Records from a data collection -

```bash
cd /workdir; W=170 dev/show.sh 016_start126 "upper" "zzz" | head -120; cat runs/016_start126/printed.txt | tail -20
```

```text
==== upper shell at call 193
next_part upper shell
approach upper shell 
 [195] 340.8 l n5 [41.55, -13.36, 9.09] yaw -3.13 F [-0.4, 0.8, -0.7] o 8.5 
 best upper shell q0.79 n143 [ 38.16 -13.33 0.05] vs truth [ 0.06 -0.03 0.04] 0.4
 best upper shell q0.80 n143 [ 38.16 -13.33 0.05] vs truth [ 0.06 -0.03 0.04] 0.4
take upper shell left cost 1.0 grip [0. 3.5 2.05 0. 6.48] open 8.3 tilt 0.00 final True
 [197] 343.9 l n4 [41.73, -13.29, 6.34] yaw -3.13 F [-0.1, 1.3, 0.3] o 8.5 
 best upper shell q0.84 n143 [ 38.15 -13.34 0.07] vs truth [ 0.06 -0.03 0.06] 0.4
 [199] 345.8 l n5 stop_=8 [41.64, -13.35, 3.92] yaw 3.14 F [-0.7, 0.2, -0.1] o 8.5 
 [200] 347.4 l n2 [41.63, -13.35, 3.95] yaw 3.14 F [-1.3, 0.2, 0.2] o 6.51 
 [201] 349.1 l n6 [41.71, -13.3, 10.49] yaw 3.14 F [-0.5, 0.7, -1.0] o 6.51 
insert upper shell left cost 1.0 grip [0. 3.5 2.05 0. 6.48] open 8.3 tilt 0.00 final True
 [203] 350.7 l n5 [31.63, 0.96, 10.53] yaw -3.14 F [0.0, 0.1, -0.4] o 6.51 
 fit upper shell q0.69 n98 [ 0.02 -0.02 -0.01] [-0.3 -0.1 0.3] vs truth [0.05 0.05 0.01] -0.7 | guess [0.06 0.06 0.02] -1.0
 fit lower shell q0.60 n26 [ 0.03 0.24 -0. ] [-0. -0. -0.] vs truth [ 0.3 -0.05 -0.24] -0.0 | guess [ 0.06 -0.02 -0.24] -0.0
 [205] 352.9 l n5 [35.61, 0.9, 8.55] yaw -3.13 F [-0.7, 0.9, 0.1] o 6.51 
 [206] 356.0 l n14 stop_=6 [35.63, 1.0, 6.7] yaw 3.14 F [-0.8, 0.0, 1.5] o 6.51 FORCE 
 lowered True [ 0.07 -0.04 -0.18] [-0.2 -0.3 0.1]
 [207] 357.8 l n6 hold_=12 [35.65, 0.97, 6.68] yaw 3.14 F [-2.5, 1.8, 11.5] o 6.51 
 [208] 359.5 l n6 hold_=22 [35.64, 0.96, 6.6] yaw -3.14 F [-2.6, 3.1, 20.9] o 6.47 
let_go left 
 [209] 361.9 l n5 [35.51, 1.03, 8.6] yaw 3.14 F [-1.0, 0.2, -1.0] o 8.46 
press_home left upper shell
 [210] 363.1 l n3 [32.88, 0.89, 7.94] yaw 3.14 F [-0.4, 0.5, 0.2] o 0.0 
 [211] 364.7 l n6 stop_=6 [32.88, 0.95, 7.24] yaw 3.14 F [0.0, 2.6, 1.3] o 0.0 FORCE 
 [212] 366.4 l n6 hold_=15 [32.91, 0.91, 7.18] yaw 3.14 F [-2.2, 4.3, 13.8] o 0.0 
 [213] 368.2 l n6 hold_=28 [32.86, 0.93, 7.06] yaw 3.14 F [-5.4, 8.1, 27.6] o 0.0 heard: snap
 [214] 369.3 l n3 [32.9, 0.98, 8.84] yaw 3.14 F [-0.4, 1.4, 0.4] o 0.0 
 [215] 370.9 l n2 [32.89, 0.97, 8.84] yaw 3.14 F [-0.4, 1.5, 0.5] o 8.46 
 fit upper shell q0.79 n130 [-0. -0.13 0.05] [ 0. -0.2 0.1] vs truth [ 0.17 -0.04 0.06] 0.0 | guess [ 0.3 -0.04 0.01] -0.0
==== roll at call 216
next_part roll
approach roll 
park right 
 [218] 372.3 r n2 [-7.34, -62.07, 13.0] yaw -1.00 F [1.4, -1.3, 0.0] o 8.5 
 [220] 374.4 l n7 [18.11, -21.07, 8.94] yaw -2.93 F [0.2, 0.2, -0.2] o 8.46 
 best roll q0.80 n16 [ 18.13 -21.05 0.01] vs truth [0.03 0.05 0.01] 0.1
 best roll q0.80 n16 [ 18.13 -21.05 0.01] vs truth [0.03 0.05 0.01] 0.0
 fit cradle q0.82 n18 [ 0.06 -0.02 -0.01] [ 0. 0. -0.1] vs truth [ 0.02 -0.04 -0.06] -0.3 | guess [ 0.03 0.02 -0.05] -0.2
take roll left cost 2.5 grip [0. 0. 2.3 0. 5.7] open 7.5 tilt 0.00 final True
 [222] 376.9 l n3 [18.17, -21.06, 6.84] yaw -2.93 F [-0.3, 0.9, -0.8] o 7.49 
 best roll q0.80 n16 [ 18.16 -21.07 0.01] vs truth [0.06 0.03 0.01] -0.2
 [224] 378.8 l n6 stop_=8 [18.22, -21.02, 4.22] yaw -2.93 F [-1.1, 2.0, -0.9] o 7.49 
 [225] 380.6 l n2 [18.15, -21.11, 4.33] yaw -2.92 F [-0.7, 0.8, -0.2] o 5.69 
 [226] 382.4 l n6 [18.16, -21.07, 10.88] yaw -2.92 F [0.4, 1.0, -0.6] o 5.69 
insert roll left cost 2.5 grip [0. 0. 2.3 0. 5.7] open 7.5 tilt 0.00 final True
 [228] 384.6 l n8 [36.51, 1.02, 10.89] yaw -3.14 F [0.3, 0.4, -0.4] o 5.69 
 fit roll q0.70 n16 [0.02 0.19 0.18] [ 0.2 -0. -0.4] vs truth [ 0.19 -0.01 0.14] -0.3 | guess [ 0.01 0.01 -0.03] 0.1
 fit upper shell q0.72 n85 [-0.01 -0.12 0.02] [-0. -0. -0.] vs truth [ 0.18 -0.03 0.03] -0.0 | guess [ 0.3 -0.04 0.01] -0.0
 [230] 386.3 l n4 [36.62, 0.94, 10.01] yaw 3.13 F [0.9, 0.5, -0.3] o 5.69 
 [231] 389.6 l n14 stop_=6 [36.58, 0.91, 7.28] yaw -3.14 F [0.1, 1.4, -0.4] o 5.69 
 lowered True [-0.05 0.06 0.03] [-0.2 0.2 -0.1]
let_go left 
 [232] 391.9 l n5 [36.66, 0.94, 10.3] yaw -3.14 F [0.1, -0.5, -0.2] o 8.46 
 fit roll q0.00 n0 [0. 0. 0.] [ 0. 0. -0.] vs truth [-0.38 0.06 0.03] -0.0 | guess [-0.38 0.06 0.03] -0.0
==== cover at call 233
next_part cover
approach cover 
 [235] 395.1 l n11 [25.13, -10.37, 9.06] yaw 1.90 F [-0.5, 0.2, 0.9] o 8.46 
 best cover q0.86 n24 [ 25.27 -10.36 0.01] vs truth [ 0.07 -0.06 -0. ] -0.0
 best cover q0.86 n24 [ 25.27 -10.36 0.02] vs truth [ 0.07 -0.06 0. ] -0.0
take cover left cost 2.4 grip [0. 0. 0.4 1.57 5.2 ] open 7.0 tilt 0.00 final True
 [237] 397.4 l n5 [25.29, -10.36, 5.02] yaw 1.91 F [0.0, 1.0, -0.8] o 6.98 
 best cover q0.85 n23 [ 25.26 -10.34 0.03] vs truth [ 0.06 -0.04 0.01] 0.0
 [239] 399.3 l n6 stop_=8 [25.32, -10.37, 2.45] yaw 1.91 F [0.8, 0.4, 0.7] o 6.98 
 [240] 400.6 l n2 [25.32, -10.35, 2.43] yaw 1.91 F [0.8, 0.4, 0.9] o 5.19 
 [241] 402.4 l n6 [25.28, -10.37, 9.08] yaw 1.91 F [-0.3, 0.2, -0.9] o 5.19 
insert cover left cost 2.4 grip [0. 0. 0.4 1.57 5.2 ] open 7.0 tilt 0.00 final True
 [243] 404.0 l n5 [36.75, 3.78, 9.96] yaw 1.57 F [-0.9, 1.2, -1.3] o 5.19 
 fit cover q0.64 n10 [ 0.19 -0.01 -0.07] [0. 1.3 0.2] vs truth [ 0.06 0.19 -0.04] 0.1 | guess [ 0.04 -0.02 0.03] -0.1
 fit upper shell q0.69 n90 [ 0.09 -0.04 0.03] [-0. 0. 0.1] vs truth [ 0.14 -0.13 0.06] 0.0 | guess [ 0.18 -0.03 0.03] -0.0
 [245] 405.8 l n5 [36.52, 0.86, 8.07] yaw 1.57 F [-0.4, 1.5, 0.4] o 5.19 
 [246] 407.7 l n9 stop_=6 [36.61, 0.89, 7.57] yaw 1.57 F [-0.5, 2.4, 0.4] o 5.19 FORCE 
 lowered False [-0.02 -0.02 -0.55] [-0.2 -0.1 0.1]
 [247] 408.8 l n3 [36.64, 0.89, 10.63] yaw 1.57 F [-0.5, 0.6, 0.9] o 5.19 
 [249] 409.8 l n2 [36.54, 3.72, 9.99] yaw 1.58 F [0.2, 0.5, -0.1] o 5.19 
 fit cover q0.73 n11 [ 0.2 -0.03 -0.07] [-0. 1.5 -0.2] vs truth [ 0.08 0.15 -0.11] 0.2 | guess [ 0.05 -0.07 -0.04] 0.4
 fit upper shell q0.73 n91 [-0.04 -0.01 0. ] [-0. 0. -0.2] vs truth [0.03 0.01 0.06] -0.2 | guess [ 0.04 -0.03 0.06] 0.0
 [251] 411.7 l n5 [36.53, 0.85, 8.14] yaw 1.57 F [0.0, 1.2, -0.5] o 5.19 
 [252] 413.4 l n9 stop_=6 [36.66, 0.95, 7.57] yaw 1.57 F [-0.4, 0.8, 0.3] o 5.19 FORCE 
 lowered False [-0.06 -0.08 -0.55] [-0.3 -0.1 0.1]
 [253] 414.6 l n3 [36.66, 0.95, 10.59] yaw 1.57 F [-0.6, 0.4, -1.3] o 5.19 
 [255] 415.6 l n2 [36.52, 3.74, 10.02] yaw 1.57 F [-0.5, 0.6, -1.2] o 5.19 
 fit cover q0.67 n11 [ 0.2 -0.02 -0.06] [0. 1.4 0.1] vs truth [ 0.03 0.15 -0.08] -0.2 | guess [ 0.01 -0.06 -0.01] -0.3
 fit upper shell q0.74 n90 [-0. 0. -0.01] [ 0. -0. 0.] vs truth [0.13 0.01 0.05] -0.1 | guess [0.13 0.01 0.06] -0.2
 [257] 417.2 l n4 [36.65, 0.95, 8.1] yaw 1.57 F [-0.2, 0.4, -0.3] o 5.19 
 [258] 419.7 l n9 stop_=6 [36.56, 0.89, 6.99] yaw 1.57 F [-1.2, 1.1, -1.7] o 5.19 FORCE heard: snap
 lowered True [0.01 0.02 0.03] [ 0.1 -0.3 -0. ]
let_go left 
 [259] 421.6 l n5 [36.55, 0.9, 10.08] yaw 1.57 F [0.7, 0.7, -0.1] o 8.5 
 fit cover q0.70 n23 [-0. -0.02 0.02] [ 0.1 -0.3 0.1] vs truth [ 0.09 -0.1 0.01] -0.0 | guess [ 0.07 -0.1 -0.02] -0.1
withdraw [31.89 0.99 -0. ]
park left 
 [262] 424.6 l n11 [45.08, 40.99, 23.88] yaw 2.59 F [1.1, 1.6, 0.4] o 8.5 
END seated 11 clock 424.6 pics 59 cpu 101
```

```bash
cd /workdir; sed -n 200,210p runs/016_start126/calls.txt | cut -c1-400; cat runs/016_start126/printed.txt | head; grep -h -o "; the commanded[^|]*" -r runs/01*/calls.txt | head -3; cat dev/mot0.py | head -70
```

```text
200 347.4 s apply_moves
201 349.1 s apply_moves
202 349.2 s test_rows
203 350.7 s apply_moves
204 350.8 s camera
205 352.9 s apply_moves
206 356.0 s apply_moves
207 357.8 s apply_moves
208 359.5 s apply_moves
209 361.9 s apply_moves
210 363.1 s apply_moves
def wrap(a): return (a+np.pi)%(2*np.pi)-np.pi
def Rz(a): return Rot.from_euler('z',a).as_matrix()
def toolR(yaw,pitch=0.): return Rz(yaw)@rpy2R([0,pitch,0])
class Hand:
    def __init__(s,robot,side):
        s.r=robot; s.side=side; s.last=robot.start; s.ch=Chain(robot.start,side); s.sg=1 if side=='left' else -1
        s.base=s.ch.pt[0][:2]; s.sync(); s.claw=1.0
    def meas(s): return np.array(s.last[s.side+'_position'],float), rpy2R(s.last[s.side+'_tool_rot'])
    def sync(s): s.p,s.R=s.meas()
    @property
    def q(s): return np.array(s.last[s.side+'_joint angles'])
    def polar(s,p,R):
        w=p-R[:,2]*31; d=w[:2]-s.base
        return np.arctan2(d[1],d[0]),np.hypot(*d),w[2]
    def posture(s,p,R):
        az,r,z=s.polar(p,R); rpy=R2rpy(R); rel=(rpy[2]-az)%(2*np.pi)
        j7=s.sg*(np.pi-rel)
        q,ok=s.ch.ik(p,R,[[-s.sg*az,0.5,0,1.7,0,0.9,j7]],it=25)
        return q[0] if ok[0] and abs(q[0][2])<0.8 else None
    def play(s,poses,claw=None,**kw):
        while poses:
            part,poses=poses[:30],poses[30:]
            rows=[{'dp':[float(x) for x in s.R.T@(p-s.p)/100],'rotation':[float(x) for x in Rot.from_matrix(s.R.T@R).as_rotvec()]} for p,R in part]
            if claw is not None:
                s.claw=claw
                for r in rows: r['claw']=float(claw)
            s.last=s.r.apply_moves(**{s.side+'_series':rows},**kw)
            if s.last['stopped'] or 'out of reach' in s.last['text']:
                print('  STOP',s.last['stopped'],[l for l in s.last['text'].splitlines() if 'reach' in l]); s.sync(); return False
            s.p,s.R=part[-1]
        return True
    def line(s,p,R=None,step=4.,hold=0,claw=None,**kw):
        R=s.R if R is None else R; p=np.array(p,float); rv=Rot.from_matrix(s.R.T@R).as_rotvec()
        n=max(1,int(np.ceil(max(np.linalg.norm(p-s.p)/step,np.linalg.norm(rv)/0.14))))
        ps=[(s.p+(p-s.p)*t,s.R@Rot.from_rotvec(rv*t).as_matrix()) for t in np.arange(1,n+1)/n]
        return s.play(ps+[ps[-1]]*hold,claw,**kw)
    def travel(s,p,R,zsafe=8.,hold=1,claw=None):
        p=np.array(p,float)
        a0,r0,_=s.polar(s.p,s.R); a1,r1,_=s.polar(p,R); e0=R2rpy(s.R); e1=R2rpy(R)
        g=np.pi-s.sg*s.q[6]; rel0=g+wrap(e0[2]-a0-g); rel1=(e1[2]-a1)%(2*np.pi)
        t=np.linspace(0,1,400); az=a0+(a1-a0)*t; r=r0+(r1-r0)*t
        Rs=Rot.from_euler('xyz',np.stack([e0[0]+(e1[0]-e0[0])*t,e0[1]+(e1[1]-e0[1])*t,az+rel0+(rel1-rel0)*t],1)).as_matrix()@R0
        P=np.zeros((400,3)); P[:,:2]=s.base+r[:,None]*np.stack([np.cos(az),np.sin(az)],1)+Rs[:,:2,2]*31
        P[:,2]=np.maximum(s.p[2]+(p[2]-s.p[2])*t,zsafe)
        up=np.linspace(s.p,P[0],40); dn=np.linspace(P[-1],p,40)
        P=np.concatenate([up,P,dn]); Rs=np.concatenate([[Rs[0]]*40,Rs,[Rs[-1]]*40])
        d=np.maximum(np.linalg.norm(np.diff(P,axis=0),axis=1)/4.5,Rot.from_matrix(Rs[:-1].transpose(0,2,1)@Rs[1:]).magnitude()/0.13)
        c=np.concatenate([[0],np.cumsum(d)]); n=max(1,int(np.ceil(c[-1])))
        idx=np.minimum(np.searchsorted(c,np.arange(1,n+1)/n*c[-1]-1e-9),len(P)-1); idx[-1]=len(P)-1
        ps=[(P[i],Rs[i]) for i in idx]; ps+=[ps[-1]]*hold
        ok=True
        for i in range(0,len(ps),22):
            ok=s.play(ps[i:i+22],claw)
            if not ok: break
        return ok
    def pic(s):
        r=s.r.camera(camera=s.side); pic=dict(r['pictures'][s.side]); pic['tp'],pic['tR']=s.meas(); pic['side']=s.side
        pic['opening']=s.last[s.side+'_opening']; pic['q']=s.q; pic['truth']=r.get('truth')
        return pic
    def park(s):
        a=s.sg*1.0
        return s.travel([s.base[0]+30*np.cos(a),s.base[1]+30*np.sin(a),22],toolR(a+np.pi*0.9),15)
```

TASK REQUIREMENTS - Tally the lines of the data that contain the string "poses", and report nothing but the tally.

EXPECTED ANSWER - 3